Constant Exponent

Typically equations involving both $x$ and $e^x$ don't have analytical solutions (ie solutions in terms of elementary functions). Wolfram|Alpha gives the answer in terms of the Lambert W function, although this is more or less the definition of that function, so it's a bit of a tautology.

The Newton-Raphson approach used in the discussion clearly works well - I wonder if it leads to any interesting fractal structure?

An alternative computational method is to simply iterate the function. Doing this in the original form blows up rapidly - but note that we also have $z=\log z$ . We're taking the principal value of the logarithm in order to find a solution in the specified part of the complex plane.

This is most easily iterated by writing $z=Re^{i \theta}$ . Then $\log z=\log R + i \theta$ (this is a naive approach to the complex logarithm but is good enough here).

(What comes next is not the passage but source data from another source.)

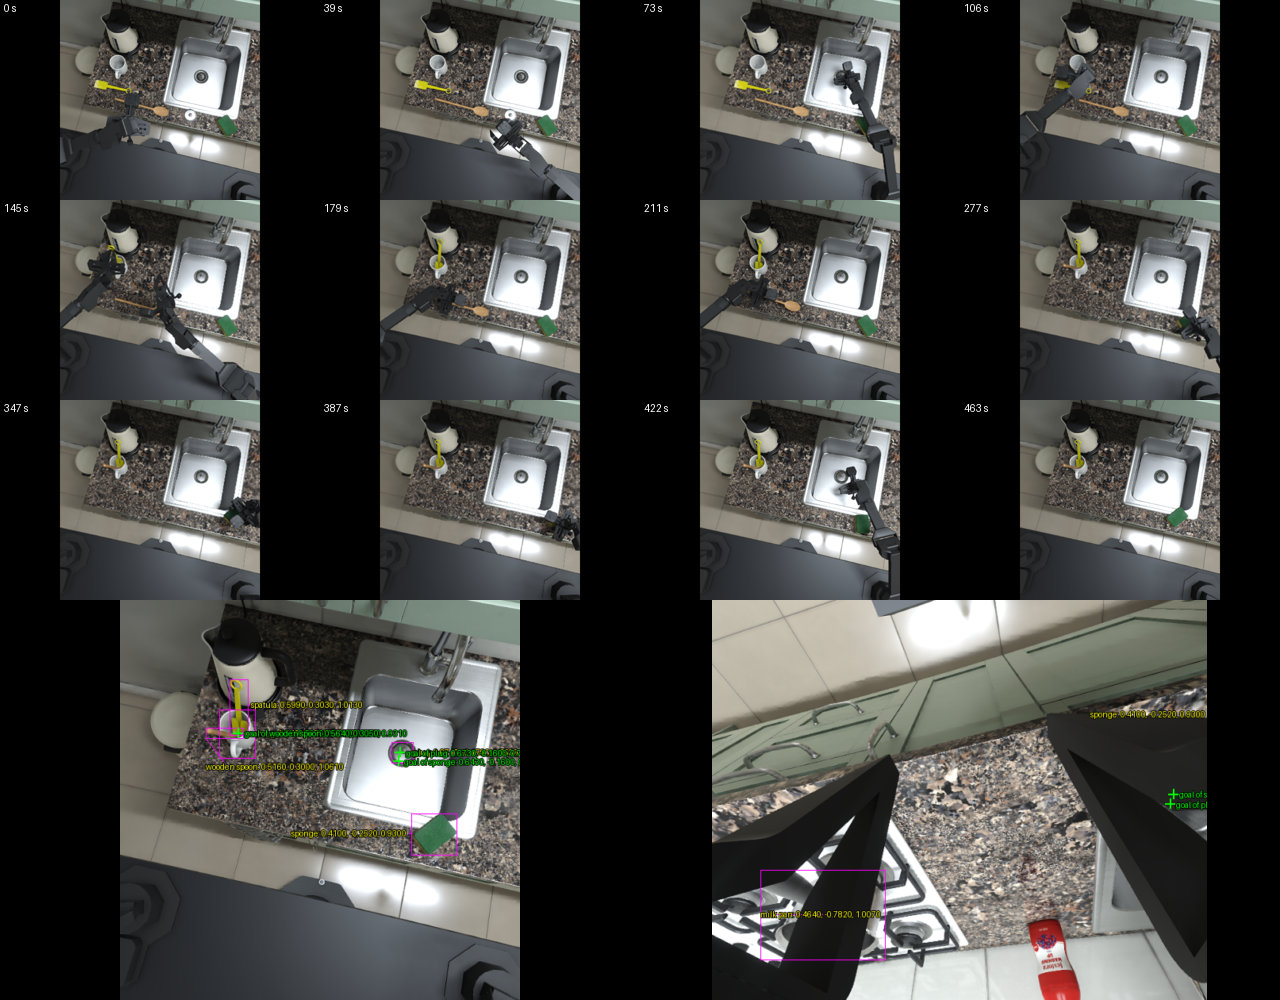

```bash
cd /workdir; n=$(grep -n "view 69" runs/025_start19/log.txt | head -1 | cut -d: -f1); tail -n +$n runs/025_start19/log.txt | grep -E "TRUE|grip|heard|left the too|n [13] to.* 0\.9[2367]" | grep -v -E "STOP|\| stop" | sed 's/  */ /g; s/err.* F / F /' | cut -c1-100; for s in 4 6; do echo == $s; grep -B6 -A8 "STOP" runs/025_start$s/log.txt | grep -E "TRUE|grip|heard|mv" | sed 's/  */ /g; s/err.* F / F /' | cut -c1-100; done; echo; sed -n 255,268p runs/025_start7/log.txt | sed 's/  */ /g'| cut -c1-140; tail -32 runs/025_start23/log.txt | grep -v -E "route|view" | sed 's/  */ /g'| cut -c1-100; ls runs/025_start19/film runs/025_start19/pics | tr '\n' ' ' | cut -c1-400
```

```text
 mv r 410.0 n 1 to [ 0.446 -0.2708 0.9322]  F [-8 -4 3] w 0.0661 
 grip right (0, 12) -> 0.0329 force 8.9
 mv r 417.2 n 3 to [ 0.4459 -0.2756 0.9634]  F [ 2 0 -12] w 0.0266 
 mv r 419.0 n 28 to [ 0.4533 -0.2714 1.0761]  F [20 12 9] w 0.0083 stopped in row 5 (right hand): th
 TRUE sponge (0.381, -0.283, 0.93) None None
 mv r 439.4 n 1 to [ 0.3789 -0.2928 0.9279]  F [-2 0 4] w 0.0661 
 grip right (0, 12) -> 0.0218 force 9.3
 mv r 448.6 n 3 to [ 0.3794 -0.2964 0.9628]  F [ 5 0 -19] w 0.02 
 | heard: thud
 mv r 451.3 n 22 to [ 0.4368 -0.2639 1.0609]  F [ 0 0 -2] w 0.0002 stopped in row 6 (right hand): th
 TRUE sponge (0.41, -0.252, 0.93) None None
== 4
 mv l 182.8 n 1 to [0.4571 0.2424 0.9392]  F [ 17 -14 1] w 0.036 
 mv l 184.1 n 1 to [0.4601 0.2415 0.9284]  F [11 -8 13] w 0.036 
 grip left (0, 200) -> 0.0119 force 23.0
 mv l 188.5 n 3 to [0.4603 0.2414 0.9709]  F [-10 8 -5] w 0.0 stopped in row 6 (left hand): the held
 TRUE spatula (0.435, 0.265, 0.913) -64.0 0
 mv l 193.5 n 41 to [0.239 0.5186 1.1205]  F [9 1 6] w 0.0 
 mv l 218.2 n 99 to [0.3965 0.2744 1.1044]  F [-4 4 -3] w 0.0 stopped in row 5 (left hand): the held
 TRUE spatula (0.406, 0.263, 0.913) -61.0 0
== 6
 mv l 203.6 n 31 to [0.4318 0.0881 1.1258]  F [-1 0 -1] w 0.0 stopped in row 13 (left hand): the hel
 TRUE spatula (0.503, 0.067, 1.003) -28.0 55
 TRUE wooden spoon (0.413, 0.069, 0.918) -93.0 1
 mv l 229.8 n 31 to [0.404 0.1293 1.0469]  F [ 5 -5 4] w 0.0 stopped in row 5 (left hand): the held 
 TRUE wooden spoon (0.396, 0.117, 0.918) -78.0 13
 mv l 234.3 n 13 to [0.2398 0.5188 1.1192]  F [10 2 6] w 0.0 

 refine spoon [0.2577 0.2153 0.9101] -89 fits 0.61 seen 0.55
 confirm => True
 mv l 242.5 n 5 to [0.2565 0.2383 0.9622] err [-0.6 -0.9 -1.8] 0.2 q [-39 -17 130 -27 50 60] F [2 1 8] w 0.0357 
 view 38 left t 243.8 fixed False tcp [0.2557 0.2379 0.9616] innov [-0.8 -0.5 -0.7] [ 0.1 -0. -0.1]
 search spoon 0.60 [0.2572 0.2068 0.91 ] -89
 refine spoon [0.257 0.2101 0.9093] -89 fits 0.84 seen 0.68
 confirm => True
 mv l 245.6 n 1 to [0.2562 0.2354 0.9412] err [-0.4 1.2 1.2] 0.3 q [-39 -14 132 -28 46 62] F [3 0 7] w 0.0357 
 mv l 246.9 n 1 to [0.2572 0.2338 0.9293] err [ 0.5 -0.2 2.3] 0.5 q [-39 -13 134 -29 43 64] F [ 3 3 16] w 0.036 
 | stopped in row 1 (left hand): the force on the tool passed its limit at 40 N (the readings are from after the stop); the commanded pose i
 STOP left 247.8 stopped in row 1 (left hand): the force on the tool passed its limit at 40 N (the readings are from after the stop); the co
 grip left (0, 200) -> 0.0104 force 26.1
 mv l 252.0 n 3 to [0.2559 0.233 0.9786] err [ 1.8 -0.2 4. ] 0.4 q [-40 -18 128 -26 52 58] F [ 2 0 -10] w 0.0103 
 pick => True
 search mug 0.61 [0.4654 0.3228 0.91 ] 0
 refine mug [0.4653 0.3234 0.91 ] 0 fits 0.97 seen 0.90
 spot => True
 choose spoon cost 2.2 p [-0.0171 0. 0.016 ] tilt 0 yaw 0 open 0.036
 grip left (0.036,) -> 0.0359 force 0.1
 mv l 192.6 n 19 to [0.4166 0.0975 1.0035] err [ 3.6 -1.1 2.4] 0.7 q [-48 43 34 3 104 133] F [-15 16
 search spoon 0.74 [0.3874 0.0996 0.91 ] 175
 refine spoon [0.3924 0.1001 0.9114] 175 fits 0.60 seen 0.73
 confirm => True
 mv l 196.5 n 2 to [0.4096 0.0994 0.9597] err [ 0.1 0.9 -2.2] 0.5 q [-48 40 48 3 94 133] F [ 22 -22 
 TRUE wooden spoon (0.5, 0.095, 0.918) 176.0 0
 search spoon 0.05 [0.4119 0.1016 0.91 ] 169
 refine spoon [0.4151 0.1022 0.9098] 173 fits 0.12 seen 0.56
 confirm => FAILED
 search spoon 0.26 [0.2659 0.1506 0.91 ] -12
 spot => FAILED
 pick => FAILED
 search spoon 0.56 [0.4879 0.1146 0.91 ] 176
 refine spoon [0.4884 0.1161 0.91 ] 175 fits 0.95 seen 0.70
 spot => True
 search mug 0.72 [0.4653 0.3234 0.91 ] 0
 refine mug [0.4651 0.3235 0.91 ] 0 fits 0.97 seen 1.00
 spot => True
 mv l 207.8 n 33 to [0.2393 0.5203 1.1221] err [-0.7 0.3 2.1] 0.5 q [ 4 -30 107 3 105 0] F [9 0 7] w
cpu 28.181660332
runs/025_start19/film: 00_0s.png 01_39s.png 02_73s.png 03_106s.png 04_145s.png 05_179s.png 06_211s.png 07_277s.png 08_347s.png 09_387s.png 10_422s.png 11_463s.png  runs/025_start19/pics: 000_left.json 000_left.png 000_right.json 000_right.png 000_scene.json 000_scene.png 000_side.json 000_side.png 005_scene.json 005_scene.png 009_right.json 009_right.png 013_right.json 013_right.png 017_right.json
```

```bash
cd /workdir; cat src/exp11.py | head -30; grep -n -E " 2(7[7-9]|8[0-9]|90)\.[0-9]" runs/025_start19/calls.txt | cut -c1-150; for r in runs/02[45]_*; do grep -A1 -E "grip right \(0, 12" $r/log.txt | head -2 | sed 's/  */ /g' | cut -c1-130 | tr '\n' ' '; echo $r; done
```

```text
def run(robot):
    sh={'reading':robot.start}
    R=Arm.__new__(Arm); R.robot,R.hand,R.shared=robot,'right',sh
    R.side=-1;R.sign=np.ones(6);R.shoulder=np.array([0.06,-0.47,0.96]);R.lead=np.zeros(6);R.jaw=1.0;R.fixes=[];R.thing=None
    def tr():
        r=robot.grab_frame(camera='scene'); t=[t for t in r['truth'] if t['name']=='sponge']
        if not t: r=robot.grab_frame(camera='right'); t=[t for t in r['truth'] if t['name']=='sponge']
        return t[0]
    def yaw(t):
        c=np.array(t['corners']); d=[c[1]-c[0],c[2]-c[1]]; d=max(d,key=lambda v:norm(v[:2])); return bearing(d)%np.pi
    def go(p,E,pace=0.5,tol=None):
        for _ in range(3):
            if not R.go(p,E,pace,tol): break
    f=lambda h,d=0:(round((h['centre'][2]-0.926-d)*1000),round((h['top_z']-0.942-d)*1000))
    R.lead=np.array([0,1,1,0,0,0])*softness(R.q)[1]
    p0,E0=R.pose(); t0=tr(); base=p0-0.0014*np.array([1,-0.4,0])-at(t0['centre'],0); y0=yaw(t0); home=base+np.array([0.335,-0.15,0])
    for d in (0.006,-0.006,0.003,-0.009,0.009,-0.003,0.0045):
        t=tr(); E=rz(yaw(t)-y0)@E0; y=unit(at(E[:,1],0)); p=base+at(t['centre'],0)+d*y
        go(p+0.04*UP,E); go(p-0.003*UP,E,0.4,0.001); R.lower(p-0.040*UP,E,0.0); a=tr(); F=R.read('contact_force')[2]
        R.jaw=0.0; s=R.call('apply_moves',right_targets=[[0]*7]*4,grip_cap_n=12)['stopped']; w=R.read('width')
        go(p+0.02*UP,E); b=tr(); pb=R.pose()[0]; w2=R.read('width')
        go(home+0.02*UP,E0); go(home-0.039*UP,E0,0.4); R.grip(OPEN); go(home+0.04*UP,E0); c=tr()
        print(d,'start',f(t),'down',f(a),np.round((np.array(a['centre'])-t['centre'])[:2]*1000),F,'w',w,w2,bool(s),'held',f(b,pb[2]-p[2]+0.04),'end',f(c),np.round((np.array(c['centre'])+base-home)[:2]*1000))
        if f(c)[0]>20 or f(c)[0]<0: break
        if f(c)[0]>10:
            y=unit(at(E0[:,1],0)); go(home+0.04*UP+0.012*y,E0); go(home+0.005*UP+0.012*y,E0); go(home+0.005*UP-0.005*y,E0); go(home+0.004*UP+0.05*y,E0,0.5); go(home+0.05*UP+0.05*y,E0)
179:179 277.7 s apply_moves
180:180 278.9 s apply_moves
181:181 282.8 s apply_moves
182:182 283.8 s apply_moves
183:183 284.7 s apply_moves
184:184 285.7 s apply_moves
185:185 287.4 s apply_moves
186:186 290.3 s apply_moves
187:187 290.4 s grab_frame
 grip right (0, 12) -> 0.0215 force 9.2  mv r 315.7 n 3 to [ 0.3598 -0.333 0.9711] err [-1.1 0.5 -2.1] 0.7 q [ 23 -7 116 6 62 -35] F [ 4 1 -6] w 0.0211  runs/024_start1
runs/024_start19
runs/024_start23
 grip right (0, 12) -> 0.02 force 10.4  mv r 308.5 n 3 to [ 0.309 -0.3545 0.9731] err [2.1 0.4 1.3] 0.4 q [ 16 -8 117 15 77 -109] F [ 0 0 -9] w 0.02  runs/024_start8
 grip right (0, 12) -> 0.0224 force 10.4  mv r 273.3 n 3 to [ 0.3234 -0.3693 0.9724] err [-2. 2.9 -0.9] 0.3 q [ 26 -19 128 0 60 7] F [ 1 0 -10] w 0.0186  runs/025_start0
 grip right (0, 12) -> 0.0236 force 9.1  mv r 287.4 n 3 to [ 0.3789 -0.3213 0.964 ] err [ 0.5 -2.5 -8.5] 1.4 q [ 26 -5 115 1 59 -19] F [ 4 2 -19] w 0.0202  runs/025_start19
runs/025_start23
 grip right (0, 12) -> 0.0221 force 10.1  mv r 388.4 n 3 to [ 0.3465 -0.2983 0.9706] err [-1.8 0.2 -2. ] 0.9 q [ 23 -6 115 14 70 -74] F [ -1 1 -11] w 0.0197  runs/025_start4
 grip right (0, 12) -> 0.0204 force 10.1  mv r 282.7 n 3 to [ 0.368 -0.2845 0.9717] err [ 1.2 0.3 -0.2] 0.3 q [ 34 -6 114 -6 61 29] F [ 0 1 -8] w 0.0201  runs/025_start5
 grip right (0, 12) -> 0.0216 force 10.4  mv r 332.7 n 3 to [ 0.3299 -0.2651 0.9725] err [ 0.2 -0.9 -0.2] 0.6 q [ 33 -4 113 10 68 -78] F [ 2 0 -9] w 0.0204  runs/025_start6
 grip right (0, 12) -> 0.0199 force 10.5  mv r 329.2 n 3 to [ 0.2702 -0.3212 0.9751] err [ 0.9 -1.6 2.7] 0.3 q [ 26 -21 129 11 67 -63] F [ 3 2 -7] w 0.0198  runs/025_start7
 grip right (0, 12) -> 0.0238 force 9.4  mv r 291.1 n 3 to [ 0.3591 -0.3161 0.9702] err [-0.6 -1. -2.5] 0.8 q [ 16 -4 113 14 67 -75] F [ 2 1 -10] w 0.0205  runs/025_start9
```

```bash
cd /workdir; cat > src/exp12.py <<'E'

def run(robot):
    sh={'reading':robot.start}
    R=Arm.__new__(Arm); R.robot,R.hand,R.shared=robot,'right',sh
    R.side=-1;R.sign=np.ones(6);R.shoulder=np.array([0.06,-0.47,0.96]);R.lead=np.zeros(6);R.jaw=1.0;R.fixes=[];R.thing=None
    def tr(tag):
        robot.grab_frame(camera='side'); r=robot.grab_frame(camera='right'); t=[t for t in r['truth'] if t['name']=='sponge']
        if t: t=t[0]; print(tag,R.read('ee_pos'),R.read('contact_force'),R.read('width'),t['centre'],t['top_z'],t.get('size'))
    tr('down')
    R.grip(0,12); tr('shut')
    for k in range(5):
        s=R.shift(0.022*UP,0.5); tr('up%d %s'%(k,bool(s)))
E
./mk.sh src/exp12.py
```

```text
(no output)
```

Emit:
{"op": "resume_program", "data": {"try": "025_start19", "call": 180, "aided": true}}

This gives as a map

$R \rightarrow \sqrt{(\log R)^2+\theta^2}$

and

$\theta \rightarrow \arctan {\frac{\theta}{\log R}}$

Again, a bit of care needs to be taken with the $\arctan$ function when implementing this, but with a reasonable initial estimate it converges quickly.

Incidentally, if you replace the above with $\theta \rightarrow \arctan {\frac{\theta}{\log R}}+2k\pi$ for integer $k$ , you can converge to different roots outside the range you specified (one example is at around $z=2.06227773+7.588631178i$ ).